Dans le cadre de son travail, elle a eu à négocier avec les groupes armés en Centrafrique, avec le gouvernement et avec d’autres Etats pour assurer la protection des réfugiés et des populations contre les exactions perpétrées à l’époque.

Actuellement, depuis un an, elle assume un double rôle à Genève: d’abord conseillère humanitaire de Haut niveau pour l’envoyée spécial pour la Syrie et président de la Task force (groupe international d’appui à la Syrie) qui est composée de plusieurs Etats et présidée par la Russie et les Etats Unis.

Elle mène, dans ce sens, la négociation avec les principaux acteurs autour des questions liées au cessez-le-feu, à la pause humanitaire, à la protection civile, à l’assistance humanitaire…

S’agissant de son deuxième rôle, elle est teamleader d’un programme global pour améliorer l’assistance humanitaire dans le monde.
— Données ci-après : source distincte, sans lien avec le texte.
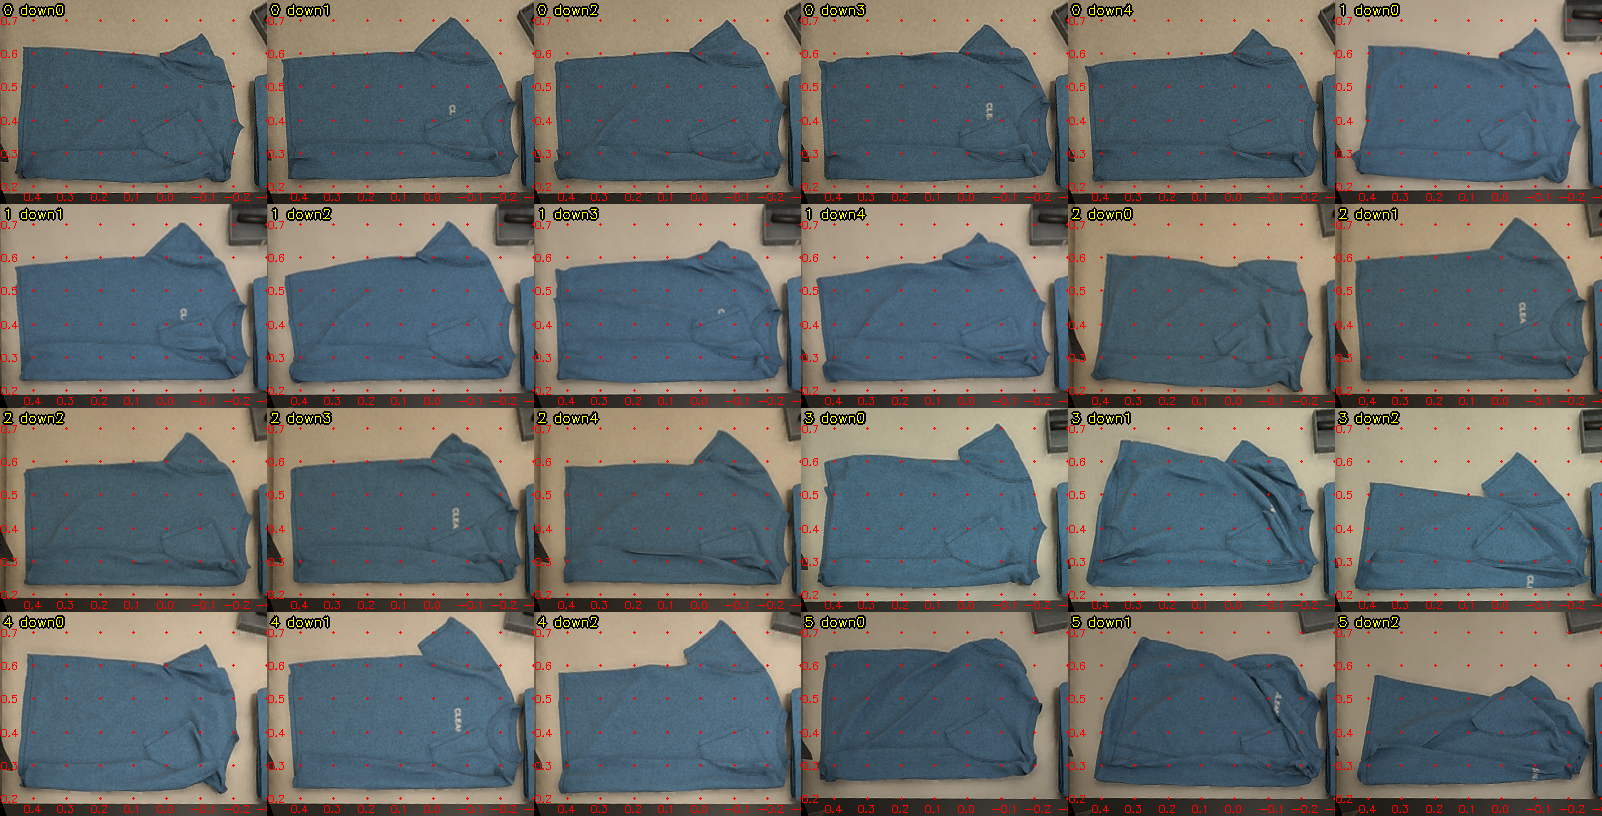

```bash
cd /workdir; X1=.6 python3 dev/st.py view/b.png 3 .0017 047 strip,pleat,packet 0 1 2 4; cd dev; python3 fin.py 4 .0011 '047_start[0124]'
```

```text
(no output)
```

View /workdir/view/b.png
Du haut de ces 20 ans d’engagement pour la paix et la cause humanitaire, Mme Rochdi relève que l’action dans ce domaine requiert un ensemble de qualités et de principes tels que la justice sociale et l’intégrité. “Oeuvrer dans le domaine humanitaire et du maintien de la paix ne se fait pas de manière mécanique ou juste en se basant sur des techniques”, explique-t-elle.

“Il faut un engagement réel, authentique, mais aussi des principes claires”, a-t-elle soutenu, notant que la Charte des Nations Unies “ne doit pas être considérée comme un document à conserver dans les tiroirs, mais quelques choses qui doit guider nos pas et nos négociations”.
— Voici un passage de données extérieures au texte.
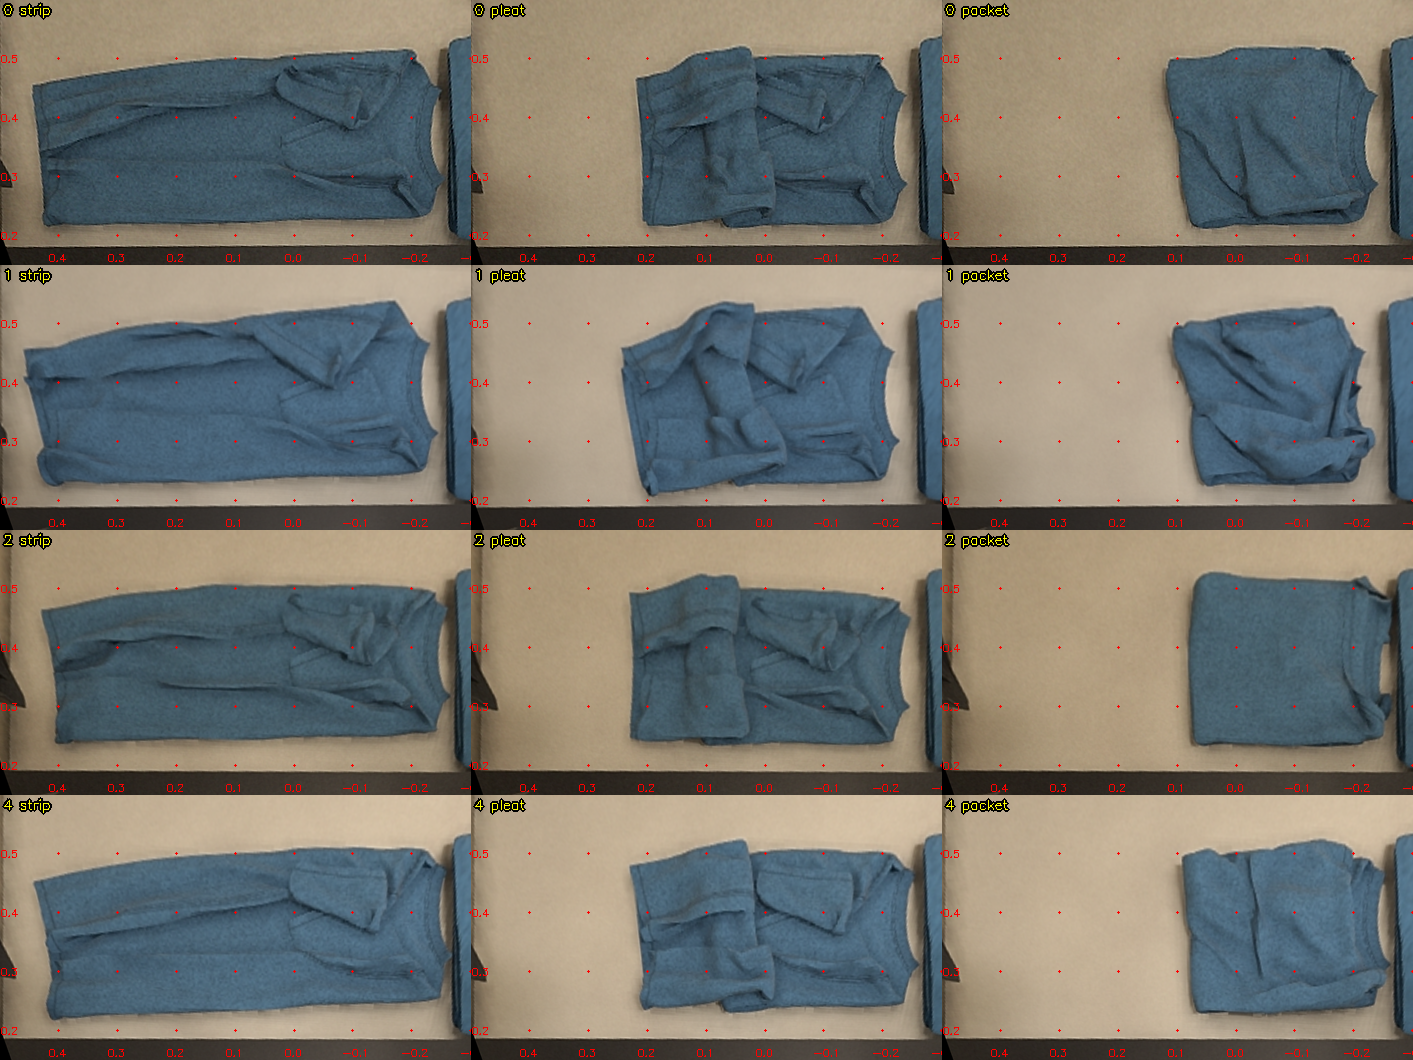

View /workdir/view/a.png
Selon elle, “tous les accords de paix qui ont été faits en faisant fi de la justice, de la réconciliation, d’une réelle équité et d’un réel développement ont fini par être violés immédiatement et ces mêmes pays sont retombés dans les violences”.

Ce domaine demande aussi de l’intégrité. “On ne vas pas à la table des négociateurs pour trouver la solution la plus rapide, mais pour trouver des solutions pour la population et par la population”.

Le travail en équipe est également déterminant dans ce domaine, relève-t-elle: “étant donné la complexité des conflits et des crises humanitaires, aucune organisation, aucun pays et aucune région ne peut aujourd’hui faire cavalier seul pour relever les défis complexes qui se posent.

“Il est primordial de s’inscrire dans un partenariat gagnant-gagnant, dans le respect des uns et des autres, et de la reconnaissance de la valeur ajoutée des autres”, a-t-elle préconisé.

Dans ce milieu “très masculin” de l’humanitaire et de maintien de la paix, au regard des conditions de travail très difficiles et de l’insécurité dans des pays qui sont confrontés à beaucoup de défis, Mme Rochdi a dû travailler dur, en tant que femme, pour s’imposer et pour que son travail soit reconnu et apprécié.

“On a tendance à réduire la capacité des femmes à trouver des solutions alors que dans ce domaine, précisément, il est demandé beaucoup d’empathie au regard des souffrances des populations, des horreurs et des atrocités commises”.

Le fait d’avoir cette empathie et d’être élevée dans un esprit de solidarité l’a beaucoup aidée à tisser des liens de confiance avec les populations et les communautés pour mieux les assister et mieux les accompagner.

Pour Mme Rochid, l’action humanitaire est une responsabilité collective qui incombe à chacun et à tous.